Roughly 40 vehicles lined the road of a small, quiet, and quaint residential community in unincorporated Snohomish County to protest at the private residence of Seattle Police Chief Carmen Best. According to the Snohomish County Sheriff’s Office, this is the first occurrence of protestors targeting an official in the county. The incident took place at 6:50 p.m. on Saturday, August 1.
Firsthand witnesses told the Lynnwood Times that a neighbor tipped off residents to dozens of vehicles traversing the street of the private residence of Best. Neighbors aware of Best’s physical home location, established a perimeter to protect her home from possible mischief. Best was not home at the time of the incident.
A crowd of about 200 persons, mostly white men and women in their twenties, were dressed in black with masks and black hoods and carried signs that read “Black Lives Matter.” Black Lives Matter protestors shouted profanity and insults at neighbors, took license plate information on vehicles, took pictures of homes, and asked little kids who lived in the neighborhood what schools they attended.
Other BLM protesters carrying large duffle bags attempted to make their way to Chief Best’s private residence. When confronted by neighbors to show the content of the large duffle bags, protesters refused to cooperate. There were no reports of any physical altercations.
In a statement to the Lynnwood Times, Snohomish County Sheriff Adam Fortney wrote, “I assured her [Best] that the Snohomish County Sheriff’s Office would deploy whatever resources were necessary to protect her, her family, and her property.”
Neighbors told the Lynnwood Times that some of their private information has been publicly disclosed on social media and they are afraid for their safety. Because of this, the Lynnwood Times is respecting the confidentiality of those that provided statements and not disclosing the home address of Chief Best.
Because of the proactive response by neighbors, the crowd dispersed by 7:45 p.m. that evening. Neighbors shared that a yellow GMC Vandura van and a motorcycle was seen several times throughout the evening driving through the neighborhood.

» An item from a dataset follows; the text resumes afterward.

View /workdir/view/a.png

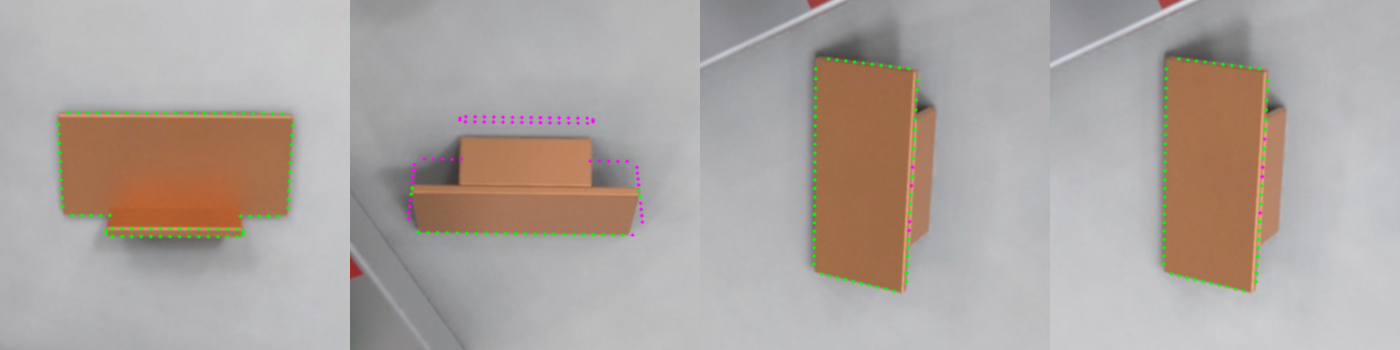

“I feel incredibly unsafe,” said one neighbor. “We think it will happen again… Their objective was not completed; they never made it to her house, we stopped them… so we think they will be back.”
All of the neighbors interviewed by the Lynnwood Times were thankful to the Snohomish County Sheriff’s Office for providing an around the clock law enforcement presence.
In his statement Sheriff Fortney wrote, “The Snohomish County Sheriff’s Office has been supportive and accommodating to all peaceful protests that have occurred in our jurisdiction. With that said, protestors targeting one individual’s house is a bullying tactic that will certainly require an extra patrol response to ensure every resident in Snohomish County can feel safe in their own home, with their loved ones, no matter what they choose to do to make a living.”
A community resident and witness to the protest shared some of the tactics used by BLM protestors.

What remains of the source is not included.